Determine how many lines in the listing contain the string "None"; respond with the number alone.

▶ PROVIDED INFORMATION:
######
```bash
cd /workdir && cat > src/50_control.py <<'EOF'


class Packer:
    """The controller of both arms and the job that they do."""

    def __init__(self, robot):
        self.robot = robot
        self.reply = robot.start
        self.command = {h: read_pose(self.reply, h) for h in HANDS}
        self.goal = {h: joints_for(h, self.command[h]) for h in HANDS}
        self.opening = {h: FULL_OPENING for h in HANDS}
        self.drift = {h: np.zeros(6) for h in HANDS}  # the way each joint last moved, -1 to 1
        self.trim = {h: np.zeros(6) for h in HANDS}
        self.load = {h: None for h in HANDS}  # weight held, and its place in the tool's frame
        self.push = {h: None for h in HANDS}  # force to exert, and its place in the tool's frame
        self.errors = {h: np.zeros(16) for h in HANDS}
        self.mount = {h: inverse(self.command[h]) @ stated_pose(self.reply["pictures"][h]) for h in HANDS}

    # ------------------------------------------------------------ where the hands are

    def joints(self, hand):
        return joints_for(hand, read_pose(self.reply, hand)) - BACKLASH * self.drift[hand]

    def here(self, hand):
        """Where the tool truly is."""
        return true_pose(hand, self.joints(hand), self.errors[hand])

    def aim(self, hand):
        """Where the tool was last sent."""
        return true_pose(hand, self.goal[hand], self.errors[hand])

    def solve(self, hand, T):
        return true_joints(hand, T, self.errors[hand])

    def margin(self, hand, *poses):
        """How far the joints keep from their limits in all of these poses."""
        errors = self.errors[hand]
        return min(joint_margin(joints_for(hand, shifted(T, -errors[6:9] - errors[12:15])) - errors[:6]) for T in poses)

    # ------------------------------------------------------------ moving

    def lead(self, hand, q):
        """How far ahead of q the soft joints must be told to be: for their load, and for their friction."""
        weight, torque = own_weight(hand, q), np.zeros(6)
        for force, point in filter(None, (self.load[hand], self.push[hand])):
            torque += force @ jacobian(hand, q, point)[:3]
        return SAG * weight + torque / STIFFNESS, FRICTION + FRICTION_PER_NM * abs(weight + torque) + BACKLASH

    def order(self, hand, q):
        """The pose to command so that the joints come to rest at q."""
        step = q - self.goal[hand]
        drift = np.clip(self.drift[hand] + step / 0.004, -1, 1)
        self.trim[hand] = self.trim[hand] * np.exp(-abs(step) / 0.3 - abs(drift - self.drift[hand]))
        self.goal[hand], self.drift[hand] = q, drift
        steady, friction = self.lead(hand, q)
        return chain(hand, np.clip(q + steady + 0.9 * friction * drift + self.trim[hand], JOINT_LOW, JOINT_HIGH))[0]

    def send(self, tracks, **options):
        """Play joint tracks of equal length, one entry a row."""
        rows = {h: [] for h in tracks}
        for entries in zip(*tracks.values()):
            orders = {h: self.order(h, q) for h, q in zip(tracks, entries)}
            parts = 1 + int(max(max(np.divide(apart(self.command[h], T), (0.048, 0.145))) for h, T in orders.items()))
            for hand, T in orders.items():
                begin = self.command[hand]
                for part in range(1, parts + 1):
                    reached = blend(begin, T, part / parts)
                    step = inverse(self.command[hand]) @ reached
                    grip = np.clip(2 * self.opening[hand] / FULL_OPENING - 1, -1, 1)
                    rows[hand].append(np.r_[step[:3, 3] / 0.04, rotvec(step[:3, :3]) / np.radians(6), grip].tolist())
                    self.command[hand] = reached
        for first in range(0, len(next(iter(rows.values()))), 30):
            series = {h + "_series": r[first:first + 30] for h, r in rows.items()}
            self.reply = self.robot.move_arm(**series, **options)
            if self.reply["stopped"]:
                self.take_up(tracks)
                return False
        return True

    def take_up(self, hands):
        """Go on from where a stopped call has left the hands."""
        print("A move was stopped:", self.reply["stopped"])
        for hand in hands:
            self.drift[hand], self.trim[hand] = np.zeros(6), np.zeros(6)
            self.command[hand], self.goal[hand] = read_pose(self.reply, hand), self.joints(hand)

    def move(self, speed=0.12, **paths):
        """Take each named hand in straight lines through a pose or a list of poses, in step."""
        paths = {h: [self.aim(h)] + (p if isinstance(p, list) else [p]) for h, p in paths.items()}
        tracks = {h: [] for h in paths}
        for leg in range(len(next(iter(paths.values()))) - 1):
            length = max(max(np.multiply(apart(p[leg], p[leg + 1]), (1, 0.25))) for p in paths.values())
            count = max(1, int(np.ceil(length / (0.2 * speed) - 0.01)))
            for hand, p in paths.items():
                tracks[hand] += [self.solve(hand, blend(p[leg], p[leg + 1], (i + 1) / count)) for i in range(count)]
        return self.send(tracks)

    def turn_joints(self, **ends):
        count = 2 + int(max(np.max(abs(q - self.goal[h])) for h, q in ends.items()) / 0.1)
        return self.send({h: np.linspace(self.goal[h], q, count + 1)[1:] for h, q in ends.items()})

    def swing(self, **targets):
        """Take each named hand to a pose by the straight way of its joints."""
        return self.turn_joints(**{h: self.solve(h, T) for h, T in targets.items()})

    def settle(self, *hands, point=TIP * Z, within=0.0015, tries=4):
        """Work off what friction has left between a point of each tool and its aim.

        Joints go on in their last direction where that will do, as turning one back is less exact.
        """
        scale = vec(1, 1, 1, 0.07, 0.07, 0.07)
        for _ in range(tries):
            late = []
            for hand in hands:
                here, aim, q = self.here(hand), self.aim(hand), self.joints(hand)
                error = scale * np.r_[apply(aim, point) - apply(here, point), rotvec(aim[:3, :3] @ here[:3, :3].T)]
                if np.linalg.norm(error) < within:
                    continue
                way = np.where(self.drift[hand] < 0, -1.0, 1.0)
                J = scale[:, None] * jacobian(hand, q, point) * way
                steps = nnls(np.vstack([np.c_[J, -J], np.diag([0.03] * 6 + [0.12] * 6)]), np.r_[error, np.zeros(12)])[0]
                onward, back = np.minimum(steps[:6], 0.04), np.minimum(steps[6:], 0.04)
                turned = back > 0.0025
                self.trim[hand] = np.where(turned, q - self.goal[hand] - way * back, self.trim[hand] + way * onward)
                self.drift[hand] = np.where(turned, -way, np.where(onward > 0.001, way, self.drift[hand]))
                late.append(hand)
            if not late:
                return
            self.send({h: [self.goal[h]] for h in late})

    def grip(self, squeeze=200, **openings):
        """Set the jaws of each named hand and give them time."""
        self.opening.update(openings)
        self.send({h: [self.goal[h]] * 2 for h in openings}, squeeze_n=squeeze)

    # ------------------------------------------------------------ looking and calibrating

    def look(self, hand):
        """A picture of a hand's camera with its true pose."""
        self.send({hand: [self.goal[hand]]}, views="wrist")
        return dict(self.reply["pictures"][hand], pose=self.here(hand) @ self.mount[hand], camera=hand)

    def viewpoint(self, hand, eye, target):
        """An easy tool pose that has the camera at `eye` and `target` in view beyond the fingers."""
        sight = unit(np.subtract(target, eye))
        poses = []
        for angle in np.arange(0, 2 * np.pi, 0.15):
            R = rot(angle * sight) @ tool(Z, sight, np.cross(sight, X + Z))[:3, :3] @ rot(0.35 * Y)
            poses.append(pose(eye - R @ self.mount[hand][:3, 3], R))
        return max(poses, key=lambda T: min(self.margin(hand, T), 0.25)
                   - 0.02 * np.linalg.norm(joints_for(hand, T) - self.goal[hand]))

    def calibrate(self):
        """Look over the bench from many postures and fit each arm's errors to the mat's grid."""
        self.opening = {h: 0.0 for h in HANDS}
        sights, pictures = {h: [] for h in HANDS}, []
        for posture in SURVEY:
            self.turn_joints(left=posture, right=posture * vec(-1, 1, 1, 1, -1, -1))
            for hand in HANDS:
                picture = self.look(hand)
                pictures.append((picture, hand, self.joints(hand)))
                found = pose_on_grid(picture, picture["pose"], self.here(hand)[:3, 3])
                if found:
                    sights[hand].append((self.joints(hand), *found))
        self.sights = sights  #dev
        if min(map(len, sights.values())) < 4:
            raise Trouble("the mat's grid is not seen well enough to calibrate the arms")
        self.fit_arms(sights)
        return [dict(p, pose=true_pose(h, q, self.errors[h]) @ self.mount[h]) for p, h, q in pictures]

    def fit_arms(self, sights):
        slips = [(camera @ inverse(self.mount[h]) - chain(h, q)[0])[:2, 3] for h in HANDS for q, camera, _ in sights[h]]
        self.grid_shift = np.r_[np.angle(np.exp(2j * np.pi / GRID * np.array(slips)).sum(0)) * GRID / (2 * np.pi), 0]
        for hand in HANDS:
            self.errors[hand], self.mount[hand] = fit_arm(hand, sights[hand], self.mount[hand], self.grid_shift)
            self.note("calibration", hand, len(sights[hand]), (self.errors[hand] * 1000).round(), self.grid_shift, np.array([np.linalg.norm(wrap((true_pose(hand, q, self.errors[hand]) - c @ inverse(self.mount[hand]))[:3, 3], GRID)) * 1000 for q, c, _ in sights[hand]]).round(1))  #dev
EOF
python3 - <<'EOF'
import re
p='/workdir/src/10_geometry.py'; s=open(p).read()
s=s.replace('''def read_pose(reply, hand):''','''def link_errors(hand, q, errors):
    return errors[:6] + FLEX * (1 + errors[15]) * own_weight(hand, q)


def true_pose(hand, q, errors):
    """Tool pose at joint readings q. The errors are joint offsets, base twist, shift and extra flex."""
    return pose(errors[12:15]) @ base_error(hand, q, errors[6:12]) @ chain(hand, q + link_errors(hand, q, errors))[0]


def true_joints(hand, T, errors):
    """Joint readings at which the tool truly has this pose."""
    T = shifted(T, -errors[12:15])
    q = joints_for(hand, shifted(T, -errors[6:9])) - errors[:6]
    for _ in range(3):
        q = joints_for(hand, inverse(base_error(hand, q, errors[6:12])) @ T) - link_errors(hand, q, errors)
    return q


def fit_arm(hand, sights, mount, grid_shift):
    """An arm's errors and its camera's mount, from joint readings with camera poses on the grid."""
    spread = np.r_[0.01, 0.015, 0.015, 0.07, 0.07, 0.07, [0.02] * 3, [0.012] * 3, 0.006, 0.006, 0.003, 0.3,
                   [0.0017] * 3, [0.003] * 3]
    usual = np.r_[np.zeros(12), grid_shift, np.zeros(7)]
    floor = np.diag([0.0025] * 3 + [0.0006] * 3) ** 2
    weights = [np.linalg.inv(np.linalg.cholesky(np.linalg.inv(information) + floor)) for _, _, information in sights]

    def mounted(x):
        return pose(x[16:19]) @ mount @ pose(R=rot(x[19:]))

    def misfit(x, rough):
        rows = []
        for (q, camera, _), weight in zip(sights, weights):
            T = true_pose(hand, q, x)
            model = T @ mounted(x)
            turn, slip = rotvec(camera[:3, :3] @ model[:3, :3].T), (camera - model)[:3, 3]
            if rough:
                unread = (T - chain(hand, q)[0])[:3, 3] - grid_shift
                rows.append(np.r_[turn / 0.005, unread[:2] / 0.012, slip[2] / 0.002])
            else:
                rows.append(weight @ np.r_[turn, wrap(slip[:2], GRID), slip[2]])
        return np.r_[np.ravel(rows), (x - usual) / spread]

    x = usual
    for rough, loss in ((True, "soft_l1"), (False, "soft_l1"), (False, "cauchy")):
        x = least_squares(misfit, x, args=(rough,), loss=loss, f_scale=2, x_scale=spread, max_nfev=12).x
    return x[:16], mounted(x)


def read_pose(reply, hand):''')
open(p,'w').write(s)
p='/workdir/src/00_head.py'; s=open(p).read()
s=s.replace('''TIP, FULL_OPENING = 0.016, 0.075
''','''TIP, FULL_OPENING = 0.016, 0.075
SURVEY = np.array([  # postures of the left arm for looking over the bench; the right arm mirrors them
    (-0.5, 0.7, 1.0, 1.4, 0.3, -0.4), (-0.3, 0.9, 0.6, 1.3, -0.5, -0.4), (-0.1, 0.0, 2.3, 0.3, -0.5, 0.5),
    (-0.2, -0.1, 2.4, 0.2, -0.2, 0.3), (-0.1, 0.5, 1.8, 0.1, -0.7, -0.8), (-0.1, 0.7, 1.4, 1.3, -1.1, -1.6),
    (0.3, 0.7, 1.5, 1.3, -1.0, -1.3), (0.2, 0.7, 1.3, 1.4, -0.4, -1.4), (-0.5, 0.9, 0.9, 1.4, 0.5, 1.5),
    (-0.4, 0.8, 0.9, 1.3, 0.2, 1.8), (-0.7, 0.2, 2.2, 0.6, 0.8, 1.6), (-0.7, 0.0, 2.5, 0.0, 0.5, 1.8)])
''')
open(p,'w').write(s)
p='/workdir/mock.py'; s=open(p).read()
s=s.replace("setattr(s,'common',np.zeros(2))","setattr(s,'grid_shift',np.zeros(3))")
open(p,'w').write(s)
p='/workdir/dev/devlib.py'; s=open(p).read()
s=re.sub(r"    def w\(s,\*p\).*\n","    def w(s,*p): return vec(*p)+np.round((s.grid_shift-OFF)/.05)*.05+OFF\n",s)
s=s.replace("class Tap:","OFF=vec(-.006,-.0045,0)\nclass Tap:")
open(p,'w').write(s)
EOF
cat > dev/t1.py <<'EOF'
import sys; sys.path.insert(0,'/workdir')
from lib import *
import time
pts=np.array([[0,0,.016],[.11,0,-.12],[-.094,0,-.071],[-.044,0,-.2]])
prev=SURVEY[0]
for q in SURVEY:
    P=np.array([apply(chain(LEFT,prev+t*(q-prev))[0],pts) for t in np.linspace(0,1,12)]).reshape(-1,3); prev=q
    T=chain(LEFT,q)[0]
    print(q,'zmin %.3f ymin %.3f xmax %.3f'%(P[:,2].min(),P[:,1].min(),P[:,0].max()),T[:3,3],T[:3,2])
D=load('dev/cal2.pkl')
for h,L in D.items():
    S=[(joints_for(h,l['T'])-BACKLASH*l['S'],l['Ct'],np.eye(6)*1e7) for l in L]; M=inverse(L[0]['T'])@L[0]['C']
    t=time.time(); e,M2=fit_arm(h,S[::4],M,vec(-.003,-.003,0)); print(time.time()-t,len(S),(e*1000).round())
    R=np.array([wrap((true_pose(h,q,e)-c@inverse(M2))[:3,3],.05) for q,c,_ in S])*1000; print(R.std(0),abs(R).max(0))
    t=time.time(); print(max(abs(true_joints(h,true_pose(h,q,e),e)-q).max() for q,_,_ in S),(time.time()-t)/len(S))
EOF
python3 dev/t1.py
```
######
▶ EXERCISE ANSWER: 4